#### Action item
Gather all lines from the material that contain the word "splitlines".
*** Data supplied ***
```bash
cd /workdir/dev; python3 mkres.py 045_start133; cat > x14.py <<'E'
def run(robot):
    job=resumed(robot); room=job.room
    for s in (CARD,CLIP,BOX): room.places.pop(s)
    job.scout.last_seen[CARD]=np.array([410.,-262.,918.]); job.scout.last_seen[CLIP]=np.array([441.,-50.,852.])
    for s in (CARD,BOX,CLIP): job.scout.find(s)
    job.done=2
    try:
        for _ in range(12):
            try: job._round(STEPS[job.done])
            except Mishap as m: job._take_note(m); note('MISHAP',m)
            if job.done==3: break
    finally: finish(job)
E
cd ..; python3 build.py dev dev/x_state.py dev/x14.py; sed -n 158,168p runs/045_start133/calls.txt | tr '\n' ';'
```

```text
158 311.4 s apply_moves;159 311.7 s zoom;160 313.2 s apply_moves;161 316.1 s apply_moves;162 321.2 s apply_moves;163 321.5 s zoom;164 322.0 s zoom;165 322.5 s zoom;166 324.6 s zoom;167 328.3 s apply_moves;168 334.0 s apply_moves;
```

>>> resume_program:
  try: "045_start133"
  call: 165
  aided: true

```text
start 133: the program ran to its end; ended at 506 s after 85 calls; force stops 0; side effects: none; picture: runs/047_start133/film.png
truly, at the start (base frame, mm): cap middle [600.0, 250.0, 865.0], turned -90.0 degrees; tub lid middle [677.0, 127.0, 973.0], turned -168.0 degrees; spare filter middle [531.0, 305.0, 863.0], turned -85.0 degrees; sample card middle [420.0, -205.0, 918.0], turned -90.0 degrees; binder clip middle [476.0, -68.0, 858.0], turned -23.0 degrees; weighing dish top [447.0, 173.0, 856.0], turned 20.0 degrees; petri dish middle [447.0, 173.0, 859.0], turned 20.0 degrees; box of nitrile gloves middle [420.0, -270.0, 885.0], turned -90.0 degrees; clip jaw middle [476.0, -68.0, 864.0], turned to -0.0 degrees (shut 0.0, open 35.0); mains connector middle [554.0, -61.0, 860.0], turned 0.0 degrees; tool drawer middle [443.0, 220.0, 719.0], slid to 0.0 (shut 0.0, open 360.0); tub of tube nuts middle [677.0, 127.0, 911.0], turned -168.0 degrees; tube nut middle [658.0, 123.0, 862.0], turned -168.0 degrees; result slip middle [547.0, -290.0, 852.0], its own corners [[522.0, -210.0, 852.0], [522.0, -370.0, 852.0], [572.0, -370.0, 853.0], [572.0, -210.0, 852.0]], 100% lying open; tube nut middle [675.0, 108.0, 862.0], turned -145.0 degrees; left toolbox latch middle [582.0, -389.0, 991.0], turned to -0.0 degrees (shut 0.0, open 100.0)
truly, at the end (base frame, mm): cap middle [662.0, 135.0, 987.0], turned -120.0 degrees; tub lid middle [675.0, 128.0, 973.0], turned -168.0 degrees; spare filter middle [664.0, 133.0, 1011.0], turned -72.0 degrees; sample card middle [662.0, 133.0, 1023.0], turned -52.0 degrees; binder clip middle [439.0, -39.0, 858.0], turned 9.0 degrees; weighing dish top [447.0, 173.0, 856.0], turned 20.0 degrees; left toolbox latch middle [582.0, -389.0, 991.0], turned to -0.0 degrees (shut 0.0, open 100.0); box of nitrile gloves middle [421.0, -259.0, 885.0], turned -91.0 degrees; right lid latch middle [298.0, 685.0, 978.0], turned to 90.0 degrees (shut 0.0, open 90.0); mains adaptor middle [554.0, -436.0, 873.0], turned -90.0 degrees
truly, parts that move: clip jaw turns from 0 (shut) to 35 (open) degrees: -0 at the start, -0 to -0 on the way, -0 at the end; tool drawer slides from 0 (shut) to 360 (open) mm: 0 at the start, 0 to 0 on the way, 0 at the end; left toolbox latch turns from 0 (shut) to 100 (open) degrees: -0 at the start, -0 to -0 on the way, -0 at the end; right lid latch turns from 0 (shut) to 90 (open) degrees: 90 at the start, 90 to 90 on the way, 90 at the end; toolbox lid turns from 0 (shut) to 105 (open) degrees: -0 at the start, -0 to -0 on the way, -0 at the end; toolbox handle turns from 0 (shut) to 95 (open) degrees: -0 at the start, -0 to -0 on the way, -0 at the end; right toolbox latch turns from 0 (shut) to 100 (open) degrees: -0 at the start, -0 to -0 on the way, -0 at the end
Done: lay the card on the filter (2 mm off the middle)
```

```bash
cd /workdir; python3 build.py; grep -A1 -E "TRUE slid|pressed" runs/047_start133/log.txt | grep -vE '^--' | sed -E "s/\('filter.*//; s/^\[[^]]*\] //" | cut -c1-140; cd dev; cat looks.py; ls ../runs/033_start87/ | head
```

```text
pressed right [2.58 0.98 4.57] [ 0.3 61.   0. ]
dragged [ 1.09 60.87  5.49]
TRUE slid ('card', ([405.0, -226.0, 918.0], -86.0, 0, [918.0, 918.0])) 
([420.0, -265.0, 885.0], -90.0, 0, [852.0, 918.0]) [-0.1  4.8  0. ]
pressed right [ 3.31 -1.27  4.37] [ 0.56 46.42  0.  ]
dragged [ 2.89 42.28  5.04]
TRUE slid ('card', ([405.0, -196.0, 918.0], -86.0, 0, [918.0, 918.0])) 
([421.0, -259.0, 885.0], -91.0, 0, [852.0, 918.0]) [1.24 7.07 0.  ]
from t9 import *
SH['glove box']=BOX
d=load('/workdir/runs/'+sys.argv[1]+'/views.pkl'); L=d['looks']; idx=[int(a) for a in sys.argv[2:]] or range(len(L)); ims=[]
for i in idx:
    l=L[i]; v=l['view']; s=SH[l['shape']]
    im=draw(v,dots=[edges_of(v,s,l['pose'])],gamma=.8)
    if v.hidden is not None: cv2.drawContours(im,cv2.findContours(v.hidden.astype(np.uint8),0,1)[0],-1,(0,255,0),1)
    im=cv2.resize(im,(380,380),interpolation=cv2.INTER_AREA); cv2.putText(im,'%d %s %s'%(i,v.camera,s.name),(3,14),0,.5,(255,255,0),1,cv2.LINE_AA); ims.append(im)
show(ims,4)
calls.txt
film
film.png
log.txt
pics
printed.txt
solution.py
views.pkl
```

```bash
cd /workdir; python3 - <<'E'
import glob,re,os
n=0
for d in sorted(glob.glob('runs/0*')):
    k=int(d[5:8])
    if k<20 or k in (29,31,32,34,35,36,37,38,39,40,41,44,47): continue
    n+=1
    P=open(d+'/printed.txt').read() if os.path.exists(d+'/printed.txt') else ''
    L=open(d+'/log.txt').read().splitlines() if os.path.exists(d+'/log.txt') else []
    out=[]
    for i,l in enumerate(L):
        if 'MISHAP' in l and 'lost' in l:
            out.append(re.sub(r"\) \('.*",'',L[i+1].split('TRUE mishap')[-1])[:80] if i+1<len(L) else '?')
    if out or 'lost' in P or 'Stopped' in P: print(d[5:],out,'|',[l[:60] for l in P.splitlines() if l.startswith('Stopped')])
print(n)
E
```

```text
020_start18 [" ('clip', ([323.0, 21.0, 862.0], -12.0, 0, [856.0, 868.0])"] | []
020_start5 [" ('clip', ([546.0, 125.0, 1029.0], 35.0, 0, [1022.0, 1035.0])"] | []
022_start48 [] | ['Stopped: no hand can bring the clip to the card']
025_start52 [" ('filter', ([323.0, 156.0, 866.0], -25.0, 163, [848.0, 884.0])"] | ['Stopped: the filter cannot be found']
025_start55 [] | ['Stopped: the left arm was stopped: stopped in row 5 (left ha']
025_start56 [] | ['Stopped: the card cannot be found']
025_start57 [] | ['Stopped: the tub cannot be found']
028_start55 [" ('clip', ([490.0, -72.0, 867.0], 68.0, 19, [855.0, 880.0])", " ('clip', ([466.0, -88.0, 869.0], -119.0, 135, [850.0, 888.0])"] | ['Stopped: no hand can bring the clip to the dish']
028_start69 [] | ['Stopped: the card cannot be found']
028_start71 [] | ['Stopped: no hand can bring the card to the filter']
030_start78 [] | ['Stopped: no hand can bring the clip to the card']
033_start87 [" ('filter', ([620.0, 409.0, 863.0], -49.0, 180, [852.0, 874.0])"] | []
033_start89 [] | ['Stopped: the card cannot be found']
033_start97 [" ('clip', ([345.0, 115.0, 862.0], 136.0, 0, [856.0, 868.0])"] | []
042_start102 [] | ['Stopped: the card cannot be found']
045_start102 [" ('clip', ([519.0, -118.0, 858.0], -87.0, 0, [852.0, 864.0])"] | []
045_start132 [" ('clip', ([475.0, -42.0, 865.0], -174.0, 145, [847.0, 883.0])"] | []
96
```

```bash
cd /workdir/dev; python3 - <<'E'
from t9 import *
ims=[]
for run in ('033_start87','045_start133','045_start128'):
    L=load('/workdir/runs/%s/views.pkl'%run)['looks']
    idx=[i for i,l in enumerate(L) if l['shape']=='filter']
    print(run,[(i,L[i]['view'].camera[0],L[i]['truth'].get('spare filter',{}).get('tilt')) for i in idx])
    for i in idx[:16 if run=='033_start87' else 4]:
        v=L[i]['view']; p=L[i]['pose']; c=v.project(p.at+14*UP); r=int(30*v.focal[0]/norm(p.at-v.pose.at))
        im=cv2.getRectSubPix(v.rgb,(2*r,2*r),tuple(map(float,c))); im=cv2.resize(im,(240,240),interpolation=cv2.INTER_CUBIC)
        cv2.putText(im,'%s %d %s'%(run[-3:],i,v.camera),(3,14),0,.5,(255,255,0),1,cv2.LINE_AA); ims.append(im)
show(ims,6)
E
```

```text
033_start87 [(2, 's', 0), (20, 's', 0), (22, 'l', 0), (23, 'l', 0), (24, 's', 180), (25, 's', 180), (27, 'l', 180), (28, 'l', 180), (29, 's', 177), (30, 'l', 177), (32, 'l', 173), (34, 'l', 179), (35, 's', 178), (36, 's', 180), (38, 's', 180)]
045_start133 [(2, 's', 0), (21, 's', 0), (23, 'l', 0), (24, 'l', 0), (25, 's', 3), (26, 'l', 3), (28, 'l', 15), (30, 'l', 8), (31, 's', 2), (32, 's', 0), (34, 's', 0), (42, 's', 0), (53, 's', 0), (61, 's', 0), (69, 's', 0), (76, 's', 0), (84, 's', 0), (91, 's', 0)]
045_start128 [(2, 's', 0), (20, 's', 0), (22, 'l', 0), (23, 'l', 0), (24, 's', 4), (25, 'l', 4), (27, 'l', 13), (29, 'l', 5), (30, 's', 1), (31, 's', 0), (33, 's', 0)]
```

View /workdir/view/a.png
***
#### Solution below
    L=open(d+'/log.txt').read().splitlines() if os.path.exists(d+'/log.txt') else []
    if out or 'lost' in P or 'Stopped' in P: print(d[5:],out,'|',[l[:60] for l in P.splitlines() if l.startswith('Stopped')])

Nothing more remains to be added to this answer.